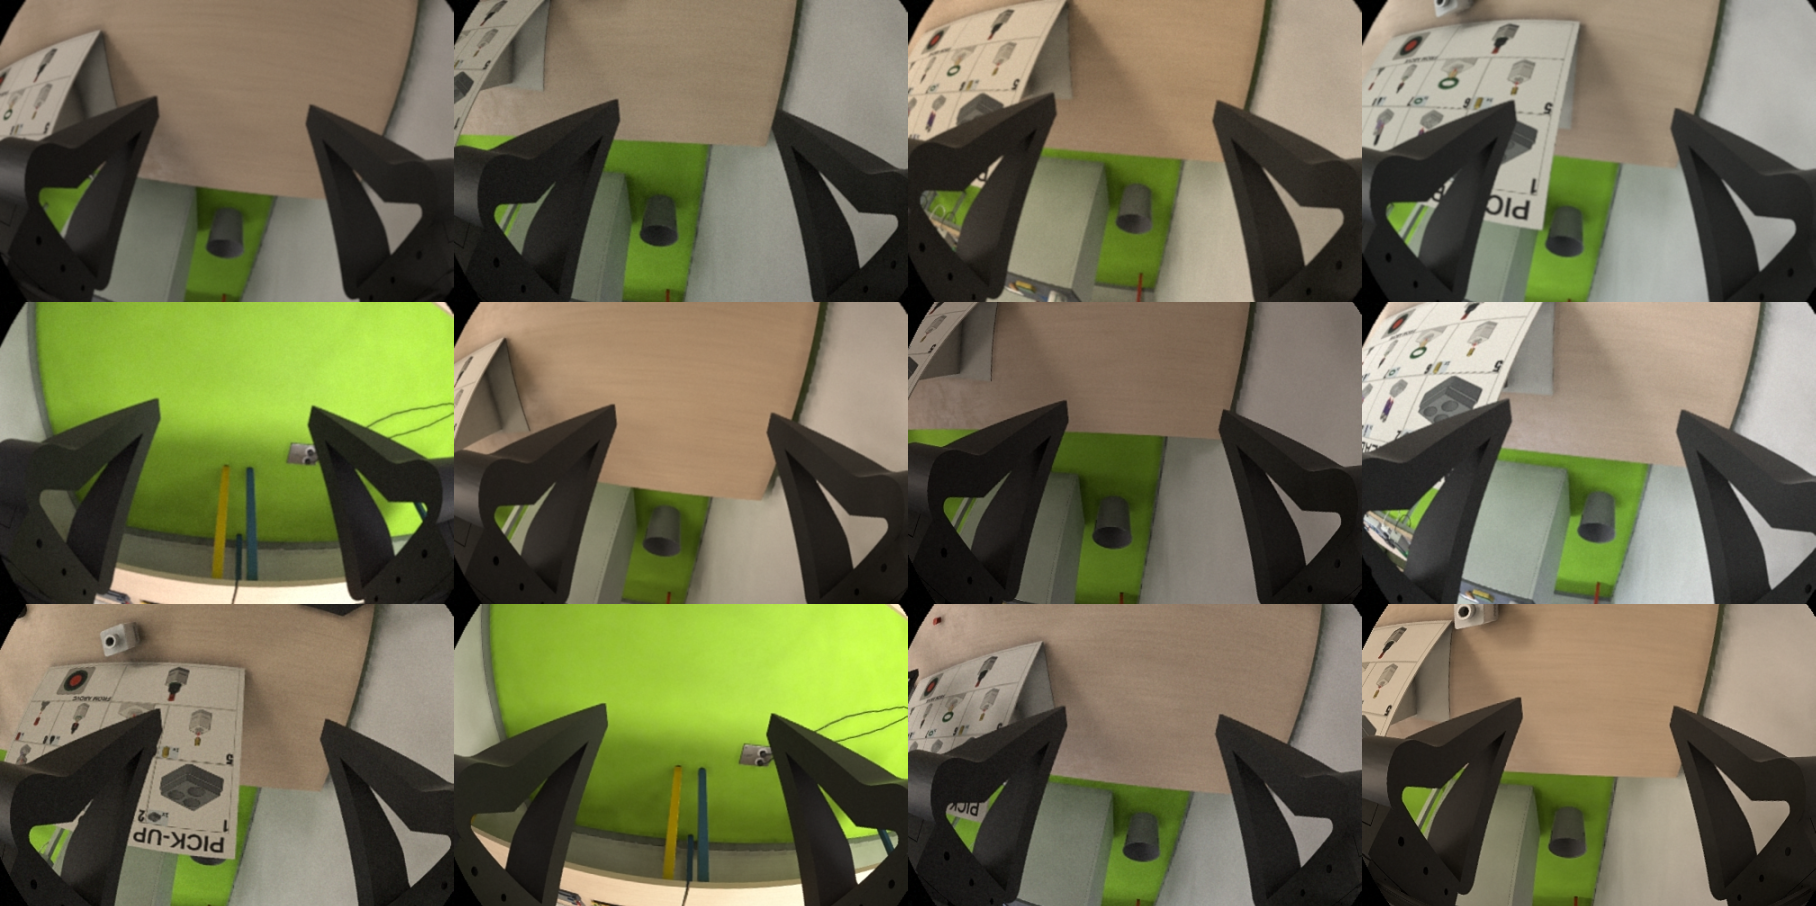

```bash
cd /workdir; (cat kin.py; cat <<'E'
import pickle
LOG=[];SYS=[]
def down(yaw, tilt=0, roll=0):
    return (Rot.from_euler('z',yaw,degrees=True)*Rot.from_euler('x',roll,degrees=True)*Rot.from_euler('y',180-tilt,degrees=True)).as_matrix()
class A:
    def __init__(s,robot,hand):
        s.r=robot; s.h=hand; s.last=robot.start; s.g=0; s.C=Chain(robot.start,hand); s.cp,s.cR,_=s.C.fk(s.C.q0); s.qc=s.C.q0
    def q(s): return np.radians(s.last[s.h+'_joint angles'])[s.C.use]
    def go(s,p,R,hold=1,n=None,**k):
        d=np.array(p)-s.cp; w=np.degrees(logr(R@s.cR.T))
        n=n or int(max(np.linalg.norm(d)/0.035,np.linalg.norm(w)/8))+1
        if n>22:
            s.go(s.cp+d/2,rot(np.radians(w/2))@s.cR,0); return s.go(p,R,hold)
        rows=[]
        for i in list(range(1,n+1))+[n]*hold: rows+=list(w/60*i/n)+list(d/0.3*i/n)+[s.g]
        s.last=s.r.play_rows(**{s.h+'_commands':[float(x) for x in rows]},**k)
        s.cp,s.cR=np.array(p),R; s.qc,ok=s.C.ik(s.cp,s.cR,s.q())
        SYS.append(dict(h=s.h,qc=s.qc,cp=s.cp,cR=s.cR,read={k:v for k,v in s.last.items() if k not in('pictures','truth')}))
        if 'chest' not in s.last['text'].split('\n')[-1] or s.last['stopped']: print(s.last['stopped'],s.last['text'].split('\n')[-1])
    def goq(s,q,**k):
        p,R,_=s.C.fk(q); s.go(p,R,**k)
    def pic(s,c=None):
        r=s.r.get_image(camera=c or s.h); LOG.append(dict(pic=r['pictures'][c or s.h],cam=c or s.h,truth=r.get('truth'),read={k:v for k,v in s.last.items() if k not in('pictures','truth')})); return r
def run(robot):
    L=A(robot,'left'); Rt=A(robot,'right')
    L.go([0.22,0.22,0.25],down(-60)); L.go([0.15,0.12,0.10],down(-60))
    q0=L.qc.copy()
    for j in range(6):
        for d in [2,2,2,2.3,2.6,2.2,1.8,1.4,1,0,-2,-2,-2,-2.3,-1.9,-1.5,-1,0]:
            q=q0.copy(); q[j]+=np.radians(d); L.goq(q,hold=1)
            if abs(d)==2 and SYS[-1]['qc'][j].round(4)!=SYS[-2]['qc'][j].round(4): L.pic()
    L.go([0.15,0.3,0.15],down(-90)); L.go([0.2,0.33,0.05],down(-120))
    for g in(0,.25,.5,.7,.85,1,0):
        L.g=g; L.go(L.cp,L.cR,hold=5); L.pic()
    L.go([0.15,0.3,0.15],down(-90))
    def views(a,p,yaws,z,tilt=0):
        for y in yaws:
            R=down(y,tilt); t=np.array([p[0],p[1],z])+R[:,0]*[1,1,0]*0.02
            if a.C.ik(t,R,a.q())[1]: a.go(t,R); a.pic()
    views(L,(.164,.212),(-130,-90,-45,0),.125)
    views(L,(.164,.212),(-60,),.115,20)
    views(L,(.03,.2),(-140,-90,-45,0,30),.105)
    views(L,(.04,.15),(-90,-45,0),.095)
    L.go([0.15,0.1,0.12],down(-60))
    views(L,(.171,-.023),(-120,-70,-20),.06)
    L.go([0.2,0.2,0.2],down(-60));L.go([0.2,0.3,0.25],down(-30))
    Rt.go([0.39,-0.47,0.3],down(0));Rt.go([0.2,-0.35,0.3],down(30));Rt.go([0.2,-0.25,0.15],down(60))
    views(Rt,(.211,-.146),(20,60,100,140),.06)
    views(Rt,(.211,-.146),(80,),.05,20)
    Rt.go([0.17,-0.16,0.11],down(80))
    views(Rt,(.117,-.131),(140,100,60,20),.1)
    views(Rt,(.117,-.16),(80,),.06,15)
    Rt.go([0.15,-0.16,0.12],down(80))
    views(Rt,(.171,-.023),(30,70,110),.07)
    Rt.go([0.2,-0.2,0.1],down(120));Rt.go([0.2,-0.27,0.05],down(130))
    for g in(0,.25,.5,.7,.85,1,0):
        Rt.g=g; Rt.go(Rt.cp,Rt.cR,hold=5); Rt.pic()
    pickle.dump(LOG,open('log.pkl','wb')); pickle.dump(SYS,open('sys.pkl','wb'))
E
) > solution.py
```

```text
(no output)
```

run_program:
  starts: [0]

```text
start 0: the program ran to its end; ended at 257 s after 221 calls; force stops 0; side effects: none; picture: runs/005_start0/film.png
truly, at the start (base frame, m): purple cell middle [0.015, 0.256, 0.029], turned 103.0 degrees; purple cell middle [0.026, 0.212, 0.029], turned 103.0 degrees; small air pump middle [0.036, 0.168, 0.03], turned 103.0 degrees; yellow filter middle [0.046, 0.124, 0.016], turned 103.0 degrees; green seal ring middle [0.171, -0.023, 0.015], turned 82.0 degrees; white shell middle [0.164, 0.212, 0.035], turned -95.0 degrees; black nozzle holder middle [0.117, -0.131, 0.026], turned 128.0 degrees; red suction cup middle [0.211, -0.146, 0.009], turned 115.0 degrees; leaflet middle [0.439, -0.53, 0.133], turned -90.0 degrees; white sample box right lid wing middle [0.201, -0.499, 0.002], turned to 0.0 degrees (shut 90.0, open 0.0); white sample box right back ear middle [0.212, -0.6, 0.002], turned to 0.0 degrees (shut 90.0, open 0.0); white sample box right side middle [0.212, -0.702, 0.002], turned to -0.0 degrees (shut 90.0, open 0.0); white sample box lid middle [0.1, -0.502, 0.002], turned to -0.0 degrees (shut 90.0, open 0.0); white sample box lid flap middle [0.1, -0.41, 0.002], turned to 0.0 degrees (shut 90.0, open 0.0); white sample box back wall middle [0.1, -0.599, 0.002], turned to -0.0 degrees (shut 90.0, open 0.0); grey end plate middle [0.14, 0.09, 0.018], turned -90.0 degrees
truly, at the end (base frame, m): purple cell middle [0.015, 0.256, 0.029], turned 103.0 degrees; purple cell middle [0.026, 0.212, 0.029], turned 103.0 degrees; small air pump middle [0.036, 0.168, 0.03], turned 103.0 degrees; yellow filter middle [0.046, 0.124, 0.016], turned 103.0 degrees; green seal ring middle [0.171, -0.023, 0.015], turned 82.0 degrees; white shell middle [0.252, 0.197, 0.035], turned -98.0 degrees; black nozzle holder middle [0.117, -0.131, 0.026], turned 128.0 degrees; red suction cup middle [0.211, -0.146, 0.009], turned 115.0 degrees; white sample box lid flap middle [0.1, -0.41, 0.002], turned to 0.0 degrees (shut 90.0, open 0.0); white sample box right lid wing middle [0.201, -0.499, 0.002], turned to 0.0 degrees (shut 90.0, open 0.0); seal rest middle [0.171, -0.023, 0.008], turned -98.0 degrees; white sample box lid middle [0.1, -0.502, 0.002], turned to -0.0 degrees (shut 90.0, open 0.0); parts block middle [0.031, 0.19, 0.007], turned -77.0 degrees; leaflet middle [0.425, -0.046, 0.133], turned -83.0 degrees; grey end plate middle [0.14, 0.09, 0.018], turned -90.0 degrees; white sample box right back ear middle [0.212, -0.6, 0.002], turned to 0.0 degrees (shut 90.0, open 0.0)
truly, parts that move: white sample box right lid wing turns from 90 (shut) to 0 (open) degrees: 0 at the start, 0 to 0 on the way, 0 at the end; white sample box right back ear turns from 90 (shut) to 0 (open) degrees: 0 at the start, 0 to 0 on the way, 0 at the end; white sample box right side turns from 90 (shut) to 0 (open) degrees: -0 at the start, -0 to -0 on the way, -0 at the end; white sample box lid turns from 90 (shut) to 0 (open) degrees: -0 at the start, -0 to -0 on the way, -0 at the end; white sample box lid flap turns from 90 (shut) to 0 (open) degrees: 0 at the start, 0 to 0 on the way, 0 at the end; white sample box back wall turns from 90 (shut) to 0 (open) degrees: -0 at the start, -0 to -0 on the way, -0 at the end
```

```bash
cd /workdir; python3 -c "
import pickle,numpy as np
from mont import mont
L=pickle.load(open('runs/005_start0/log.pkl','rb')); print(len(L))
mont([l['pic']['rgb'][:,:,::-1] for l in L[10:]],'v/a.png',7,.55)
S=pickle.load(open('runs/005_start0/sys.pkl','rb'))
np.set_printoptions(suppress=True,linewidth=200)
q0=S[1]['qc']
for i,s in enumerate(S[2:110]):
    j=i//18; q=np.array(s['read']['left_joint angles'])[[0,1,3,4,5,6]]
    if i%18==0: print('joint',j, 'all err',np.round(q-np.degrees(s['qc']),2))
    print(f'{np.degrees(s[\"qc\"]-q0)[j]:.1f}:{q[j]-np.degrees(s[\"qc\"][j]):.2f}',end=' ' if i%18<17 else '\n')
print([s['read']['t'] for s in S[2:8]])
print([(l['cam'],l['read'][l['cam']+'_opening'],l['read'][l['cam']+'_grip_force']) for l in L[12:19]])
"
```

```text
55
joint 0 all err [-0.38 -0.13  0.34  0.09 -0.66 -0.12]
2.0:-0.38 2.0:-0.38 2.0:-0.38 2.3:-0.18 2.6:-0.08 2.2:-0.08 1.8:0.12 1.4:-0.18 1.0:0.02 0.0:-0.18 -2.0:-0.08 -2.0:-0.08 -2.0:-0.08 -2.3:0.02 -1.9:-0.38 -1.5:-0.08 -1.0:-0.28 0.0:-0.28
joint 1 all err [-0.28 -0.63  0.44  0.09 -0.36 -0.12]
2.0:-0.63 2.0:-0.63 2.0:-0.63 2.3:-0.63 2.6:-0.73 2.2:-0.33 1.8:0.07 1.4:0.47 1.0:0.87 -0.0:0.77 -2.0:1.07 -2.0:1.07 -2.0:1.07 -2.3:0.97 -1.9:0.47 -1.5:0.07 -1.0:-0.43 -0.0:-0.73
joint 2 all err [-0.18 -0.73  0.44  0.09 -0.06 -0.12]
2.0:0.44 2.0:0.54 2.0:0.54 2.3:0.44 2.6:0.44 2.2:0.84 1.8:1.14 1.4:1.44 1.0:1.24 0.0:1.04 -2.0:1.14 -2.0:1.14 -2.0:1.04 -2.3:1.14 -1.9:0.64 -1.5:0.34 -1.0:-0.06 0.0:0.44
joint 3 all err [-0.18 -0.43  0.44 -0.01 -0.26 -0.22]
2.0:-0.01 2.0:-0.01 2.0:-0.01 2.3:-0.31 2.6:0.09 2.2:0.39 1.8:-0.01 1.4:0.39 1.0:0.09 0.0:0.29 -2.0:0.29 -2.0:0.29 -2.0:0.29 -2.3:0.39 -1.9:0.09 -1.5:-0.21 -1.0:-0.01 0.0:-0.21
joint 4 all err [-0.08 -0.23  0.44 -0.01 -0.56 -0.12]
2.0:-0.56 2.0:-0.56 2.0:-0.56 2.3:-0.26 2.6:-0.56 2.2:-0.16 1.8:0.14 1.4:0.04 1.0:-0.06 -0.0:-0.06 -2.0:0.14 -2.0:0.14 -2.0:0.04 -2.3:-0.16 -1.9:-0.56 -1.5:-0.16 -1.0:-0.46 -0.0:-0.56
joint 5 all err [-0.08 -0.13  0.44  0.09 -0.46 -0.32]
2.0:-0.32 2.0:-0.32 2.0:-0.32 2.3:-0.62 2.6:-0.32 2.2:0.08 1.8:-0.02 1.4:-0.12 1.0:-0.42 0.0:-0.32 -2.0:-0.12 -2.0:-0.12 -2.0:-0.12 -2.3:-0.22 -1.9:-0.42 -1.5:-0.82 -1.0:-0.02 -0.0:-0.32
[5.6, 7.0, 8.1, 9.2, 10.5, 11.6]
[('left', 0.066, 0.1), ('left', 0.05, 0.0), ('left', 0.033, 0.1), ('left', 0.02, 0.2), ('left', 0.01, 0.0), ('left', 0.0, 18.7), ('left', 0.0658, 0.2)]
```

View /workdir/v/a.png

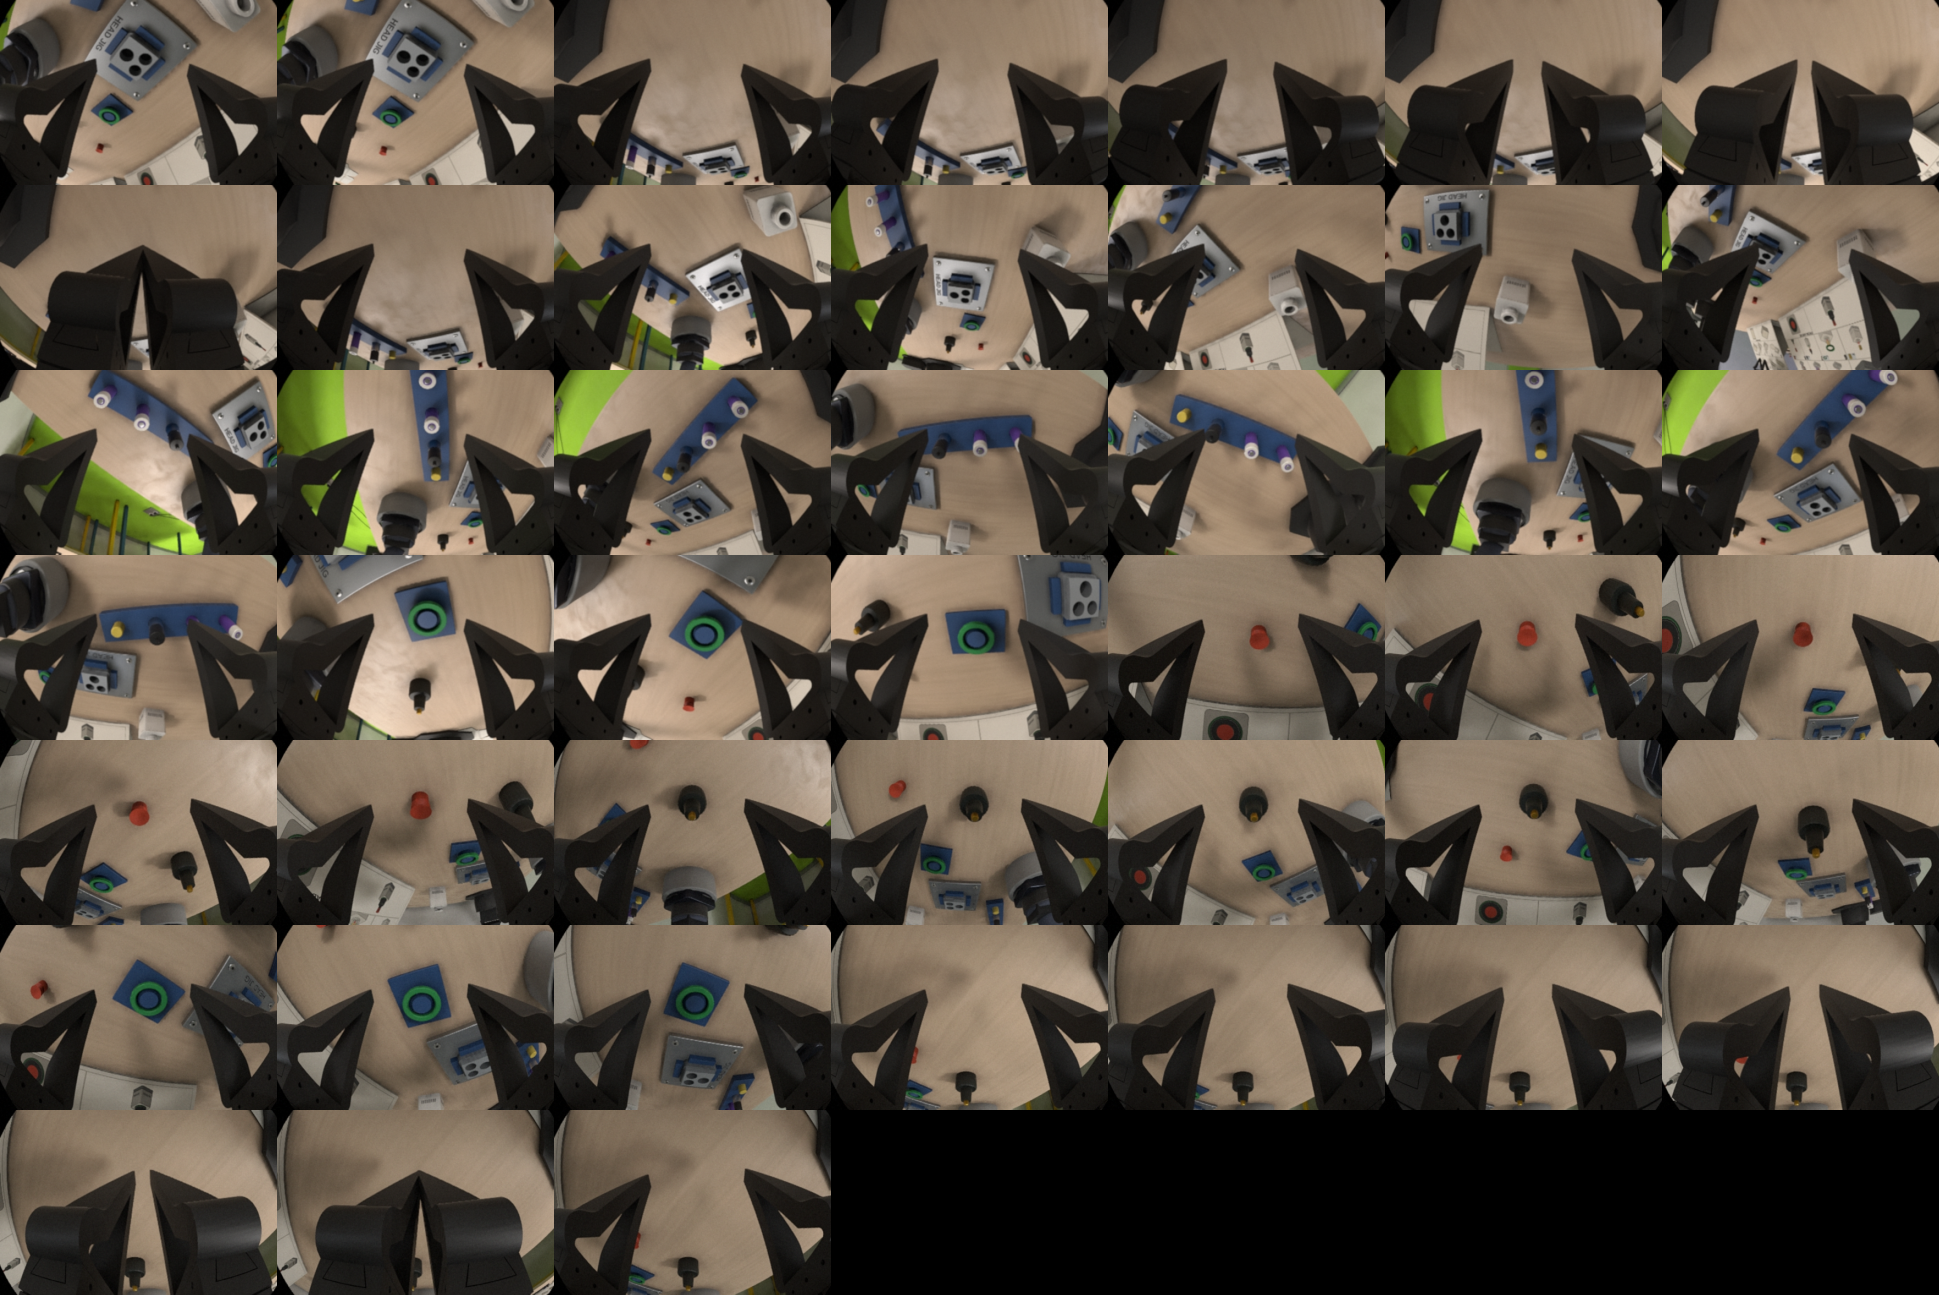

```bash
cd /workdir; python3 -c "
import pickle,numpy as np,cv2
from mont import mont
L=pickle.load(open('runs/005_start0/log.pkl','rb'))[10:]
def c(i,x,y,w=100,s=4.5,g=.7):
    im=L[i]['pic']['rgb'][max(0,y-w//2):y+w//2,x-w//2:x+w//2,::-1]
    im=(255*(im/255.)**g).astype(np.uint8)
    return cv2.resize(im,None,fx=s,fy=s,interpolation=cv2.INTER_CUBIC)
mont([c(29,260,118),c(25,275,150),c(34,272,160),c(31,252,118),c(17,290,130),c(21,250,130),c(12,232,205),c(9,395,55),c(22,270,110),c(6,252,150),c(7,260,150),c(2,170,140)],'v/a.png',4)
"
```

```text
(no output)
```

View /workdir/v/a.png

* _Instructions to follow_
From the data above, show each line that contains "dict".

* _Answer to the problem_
        SYS.append(dict(h=s.h,qc=s.qc,cp=s.cp,cR=s.cR,read={k:v for k,v in s.last.items() if k not in('pictures','truth')}))
        r=s.r.get_image(camera=c or s.h); LOG.append(dict(pic=r['pictures'][c or s.h],cam=c or s.h,truth=r.get('truth'),read={k:v for k,v in s.last.items() if k not in('pictures','truth')})); return r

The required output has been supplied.